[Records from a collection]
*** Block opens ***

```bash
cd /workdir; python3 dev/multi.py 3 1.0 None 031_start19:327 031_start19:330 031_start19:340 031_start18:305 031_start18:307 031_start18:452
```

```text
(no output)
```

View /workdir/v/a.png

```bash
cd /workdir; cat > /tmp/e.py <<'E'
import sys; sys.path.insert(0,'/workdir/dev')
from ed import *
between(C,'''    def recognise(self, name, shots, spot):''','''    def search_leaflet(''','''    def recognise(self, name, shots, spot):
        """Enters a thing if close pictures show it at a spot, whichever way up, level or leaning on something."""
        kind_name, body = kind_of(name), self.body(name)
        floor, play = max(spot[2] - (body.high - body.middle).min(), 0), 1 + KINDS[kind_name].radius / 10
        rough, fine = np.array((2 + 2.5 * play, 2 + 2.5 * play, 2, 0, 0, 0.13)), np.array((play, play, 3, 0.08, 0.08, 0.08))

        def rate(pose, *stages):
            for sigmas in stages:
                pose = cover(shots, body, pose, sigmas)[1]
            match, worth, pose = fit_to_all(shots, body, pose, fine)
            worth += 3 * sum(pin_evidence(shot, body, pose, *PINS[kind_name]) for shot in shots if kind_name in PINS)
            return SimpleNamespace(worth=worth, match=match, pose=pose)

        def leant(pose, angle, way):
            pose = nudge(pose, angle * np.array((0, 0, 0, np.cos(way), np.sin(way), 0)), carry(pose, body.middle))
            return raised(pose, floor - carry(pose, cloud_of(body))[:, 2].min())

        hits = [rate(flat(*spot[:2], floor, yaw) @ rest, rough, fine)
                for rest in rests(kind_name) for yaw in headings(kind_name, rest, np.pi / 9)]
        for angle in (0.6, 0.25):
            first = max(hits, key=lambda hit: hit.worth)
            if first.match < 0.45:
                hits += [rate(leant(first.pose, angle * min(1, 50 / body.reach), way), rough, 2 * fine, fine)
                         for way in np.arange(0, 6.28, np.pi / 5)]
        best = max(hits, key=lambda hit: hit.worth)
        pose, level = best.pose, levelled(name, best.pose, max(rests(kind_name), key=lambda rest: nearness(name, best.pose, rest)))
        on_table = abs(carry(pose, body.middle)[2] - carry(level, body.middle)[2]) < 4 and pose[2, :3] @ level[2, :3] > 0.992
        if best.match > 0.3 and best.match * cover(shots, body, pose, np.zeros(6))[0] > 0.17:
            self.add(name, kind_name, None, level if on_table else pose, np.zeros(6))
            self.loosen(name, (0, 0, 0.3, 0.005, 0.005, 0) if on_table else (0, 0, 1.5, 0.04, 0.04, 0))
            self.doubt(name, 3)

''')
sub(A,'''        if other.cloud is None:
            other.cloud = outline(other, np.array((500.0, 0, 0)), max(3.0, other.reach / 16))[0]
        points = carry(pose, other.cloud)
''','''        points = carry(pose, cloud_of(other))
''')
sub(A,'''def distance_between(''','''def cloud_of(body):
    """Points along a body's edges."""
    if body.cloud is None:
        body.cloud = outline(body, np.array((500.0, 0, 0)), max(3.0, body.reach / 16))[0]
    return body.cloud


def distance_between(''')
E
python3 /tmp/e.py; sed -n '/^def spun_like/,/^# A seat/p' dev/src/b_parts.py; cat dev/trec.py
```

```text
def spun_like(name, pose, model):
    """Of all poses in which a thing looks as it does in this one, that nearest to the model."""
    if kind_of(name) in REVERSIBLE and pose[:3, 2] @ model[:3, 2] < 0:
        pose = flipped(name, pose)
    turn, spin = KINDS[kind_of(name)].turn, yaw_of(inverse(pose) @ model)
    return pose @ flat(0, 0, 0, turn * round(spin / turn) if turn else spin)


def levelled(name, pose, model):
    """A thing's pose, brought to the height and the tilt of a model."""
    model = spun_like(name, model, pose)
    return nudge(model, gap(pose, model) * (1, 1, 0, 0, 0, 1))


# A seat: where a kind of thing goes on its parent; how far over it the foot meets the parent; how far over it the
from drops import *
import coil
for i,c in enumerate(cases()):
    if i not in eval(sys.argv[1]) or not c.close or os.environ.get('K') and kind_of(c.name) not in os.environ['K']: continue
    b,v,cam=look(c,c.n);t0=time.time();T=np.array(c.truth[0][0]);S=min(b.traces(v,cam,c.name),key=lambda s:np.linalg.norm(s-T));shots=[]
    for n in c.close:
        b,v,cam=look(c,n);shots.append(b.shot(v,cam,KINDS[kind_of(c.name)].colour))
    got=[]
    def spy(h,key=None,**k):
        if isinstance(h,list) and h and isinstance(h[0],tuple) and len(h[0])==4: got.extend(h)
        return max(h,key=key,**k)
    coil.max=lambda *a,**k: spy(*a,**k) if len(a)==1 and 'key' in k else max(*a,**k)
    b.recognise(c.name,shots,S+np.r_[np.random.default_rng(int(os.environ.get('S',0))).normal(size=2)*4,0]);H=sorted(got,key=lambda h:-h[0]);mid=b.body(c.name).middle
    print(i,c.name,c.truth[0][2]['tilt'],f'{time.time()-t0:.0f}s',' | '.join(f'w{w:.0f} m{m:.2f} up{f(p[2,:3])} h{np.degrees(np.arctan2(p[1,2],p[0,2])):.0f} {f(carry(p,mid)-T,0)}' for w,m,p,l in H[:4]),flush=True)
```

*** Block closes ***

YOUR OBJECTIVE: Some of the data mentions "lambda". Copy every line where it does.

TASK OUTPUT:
            first = max(hits, key=lambda hit: hit.worth)
        best = max(hits, key=lambda hit: hit.worth)
        pose, level = best.pose, levelled(name, best.pose, max(rests(kind_name), key=lambda rest: nearness(name, best.pose, rest)))
    b,v,cam=look(c,c.n);t0=time.time();T=np.array(c.truth[0][0]);S=min(b.traces(v,cam,c.name),key=lambda s:np.linalg.norm(s-T));shots=[]
    coil.max=lambda *a,**k: spy(*a,**k) if len(a)==1 and 'key' in k else max(*a,**k)
    b.recognise(c.name,shots,S+np.r_[np.random.default_rng(int(os.environ.get('S',0))).normal(size=2)*4,0]);H=sorted(got,key=lambda h:-h[0]);mid=b.body(c.name).middle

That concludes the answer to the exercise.